Wäre es nach den Wissenschaftlern auf der Erde gegangen, hätte Surajew die Halme wieder herausreißen müssen, als er sie unvorsichtigerweise stolz präsentierte. Doch er verweigerte den Gehorsam. Er bringe es einfach nicht über das Herz, diese „klasse“ Pflanzen in die Bio-Tonne zu werfen, lautete sein Argument. Der geschmuggelte Zwergweizen konnte damit offiziell weiter reifen.
Natürlich hatten Surajew und Williams viele wichtige Ergebnisse ihres umfangreichen Wissenschaftsprogamms dabei, als sie bei kaltem und windigem Wetter in der kasachischen Steppe landeten. Für die Öffentlichkeit und die Presse ist indes der Geniestreich mit dem Weizen das Highlight des Fluges. Williams kann zudem auf einen neuen Rekord verweisen. Er hat in den vergangenen fünfeinhalb Monaten exakt 83 856 Fotos mit seinen Digitalkameras geschossen und damit seine bisherige Bestmarke aus dem Jahr 2006 überboten, als er mit dem Russen Pawel Winogradow und dem deutschen ESA-Astronauten Thomas Reiter unterwegs war. Einen Teil der Aufnahmen werde er bald ausstellen, versprach er. Insgesamt haben die ISS-Besatzungen nach Angaben der US–Luft- und Raumfahrtbehörde NASA bisher 639 000 Fotos gemacht.

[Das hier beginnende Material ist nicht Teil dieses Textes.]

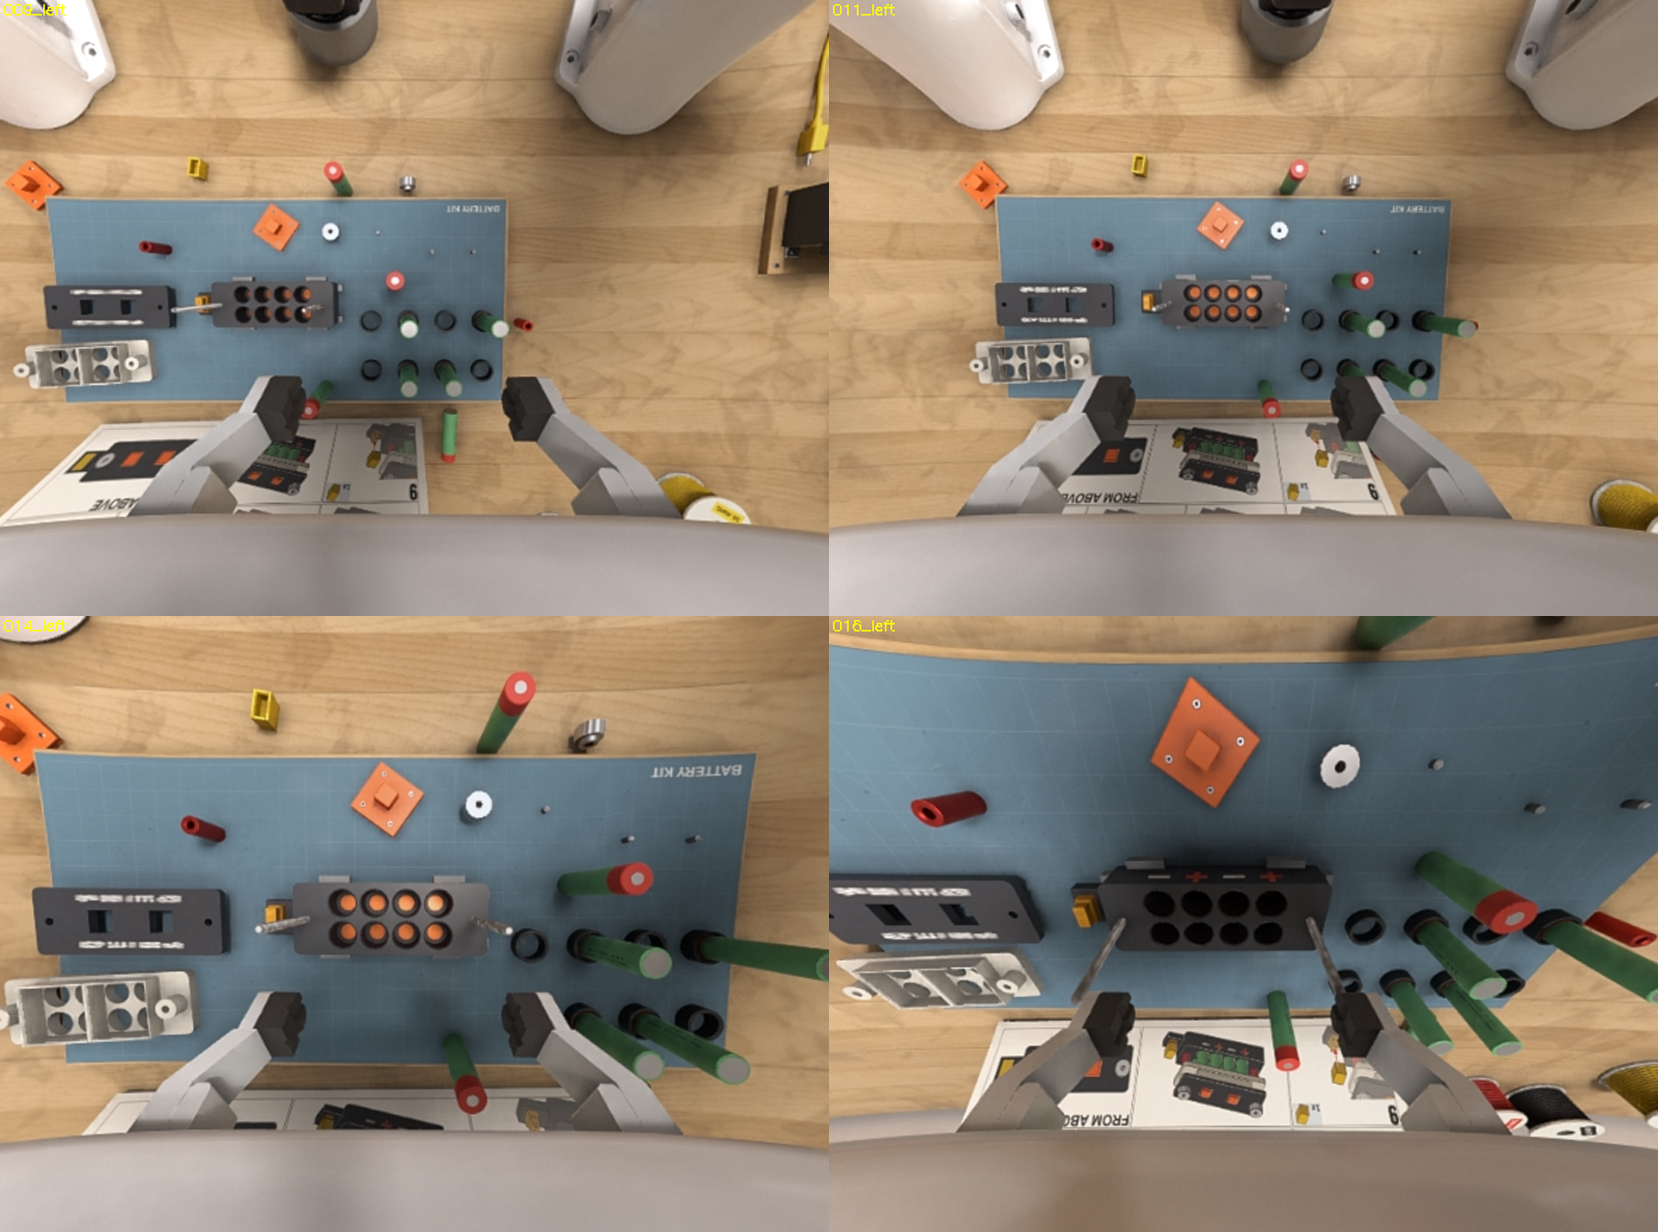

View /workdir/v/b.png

Doch Surajew war nicht nur als Hobby-Biologe überaus erfolgreich. Er setzte auch bei der Popularisierung der Raumfahrt in seinem Land neue Maßstäbe. Als erster der über 100 russischen Kosmonauten richtete er einen Blog ein. Mit für russische Verhältnisse höchst ungewohnter Offenheit berichtete er unter dem Motto „Nachrichten aus der Schwerelosigkeit“ und „Das Tagebuch von Maxim Surajew“ wie ein Profi regelmäßig in Wort und Bild über das Geschehen an Bord. Er schilderte den ganz normalen All-Tag und die Arbeit mit ihren Tücken in der Erdaußenstation, stellte allgemein verständlich die wissenschaftlichen Geräte und Experimente vor, interviewte humorvoll seine Kollegen, erklärte die Küche, die Schlafkabinen und die sanitären Einrichtungen und unternahm rasante Kamerafahrten durch das Labyrinth der vielen Module.
Als begeisterter Fotograf machte auch er ungezählte Fotos und lieferte so die ersten Bilder von der Erde aus der neuen Aussichtsplattform „Cupola“ mit ihren sieben Panorama-Fenstern. Sein schauspielerisches Talent, sein Mutterwitz, seine Sprachgewalt und seine fachliche Kompetenz begeisterten nicht nur sein einheimisches Publikum und machten ihn bald zum Kultstar.
Surajews internationale Fan-Gemeinde wird ihn schmerzlich vermissen, denn ein Nachfolger ist nicht in Sicht. Landsmann Oleg Kotow, der jetzt als Kommandant mit dem Amerikaner Timothy Creamer und dem Japaner Koichi Noguchi die 23. Stammbesatzung bildet, hat schon abgewinkt. Er ist nicht so ein extrovertierter Typ wie der Blondschopf aus Tscheljabinsk. Aber vielleicht springt ja einer der beiden Russen, die Anfang April mit einer Amerikanerin zur ISS fliegen und die Mannschaft wieder komplett machen, für Surajew ein. Immerhin ist Russland dann erstmals mit drei Kosmonauten in der Station vertreten. Da sollte doch etwas zu machen sein, zumal große Jubiläen anstehen: Am 12. April feiert das „Sternenstädtchen“, wo die Kosmonauten ausgebildet werden, sein 50. Gründungsjubiläum, und am 12. April 2011 jährt sich zum 50. Mal der Tag, an dem Juri Gagarin als erster Mensch ins All flog und das Zeitalter der bemannten Raumfahrt einleitete.